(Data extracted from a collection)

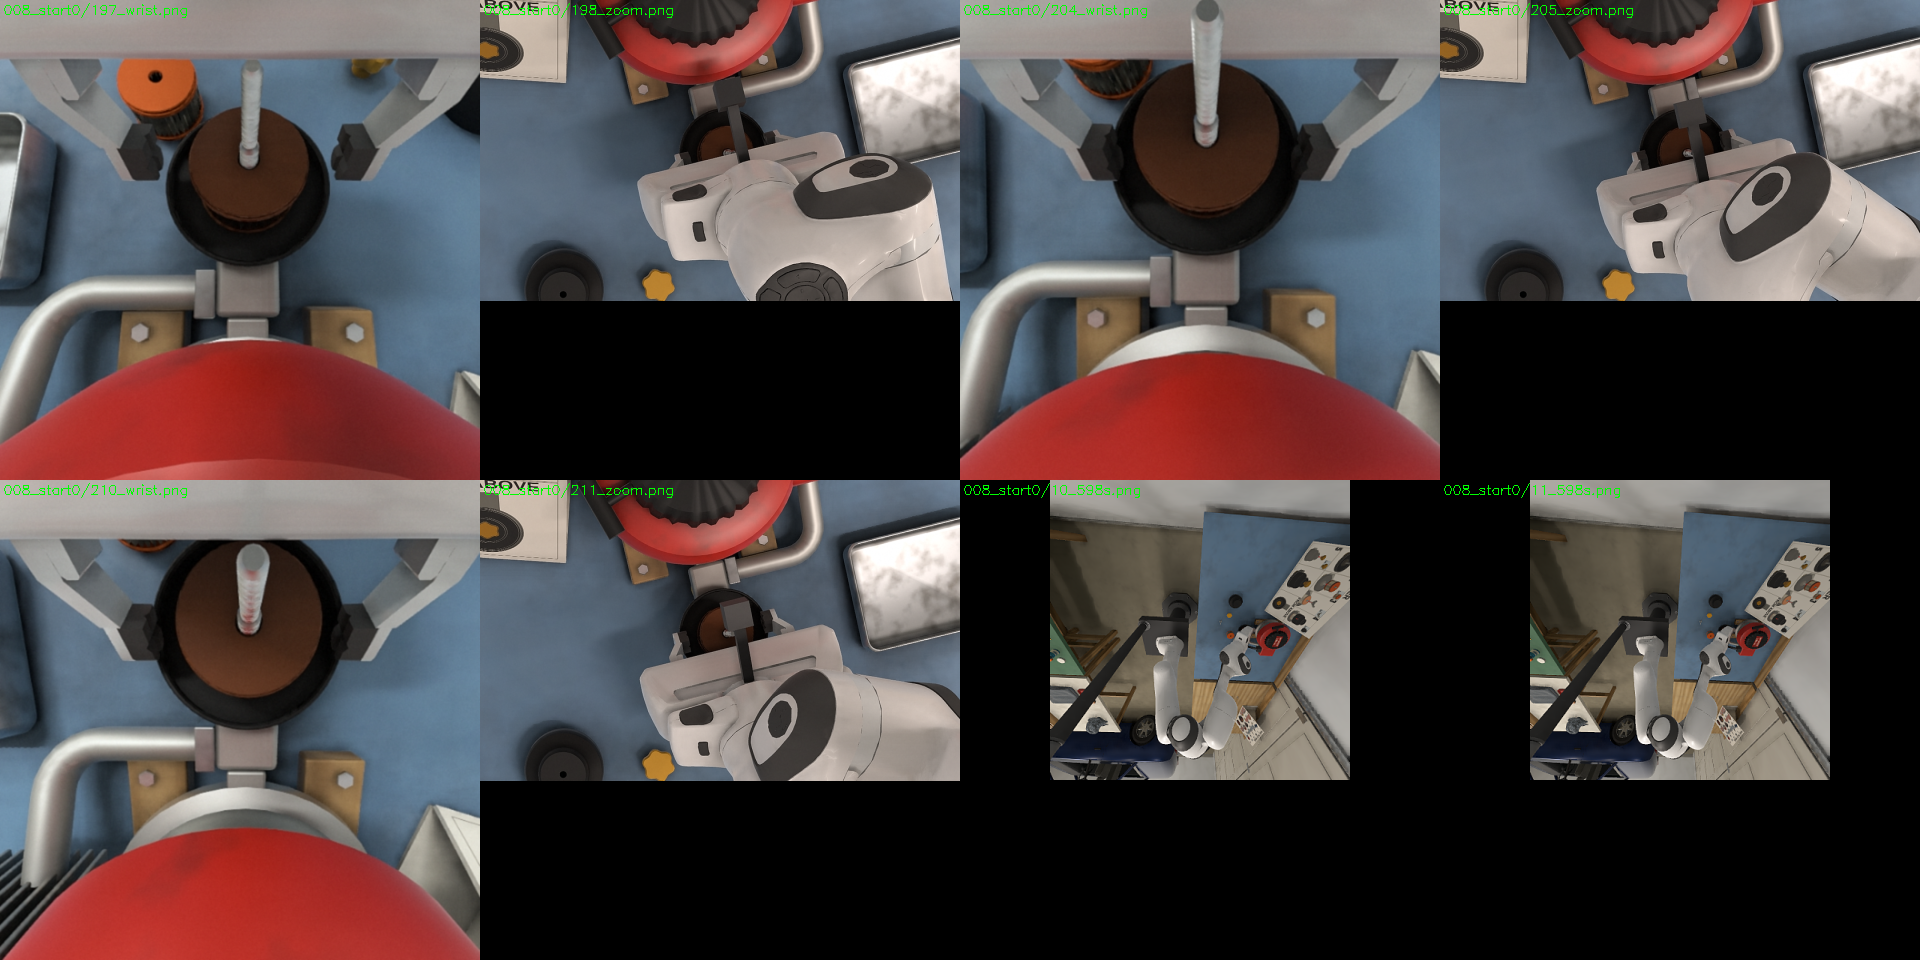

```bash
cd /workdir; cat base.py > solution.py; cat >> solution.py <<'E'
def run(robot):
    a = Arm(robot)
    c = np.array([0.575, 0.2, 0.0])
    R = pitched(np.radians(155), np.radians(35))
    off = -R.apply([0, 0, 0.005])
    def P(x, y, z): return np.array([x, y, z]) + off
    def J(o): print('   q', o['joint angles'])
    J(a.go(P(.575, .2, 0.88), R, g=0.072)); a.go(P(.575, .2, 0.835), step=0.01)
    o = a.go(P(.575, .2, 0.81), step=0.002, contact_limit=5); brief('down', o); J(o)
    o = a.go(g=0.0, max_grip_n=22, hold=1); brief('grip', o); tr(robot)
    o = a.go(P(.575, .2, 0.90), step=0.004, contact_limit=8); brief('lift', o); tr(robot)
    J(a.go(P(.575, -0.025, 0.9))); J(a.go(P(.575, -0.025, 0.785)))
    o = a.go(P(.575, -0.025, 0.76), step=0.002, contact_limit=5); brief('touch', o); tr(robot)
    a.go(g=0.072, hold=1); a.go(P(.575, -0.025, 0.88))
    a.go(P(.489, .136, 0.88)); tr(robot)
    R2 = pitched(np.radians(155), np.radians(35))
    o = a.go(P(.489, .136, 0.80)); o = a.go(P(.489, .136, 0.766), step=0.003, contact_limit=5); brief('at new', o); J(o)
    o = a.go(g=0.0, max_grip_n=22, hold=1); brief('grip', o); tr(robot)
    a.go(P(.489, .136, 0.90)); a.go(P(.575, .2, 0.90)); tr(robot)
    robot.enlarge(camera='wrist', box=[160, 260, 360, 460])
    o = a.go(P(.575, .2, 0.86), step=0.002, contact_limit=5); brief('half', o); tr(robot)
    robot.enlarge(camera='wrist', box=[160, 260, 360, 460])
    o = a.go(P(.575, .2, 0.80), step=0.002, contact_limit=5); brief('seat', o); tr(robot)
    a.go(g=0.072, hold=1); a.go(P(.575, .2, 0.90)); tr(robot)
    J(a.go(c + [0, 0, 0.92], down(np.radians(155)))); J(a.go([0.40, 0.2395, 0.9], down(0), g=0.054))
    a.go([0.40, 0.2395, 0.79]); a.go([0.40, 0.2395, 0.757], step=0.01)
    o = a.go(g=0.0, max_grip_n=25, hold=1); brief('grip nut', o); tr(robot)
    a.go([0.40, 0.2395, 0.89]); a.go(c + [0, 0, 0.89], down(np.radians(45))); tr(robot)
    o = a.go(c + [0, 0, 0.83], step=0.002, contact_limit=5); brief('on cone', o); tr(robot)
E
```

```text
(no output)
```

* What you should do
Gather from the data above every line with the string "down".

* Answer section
    o = a.go(P(.575, .2, 0.81), step=0.002, contact_limit=5); brief('down', o); J(o)
    J(a.go(c + [0, 0, 0.92], down(np.radians(155)))); J(a.go([0.40, 0.2395, 0.9], down(0), g=0.054))
    a.go([0.40, 0.2395, 0.89]); a.go(c + [0, 0, 0.89], down(np.radians(45))); tr(robot)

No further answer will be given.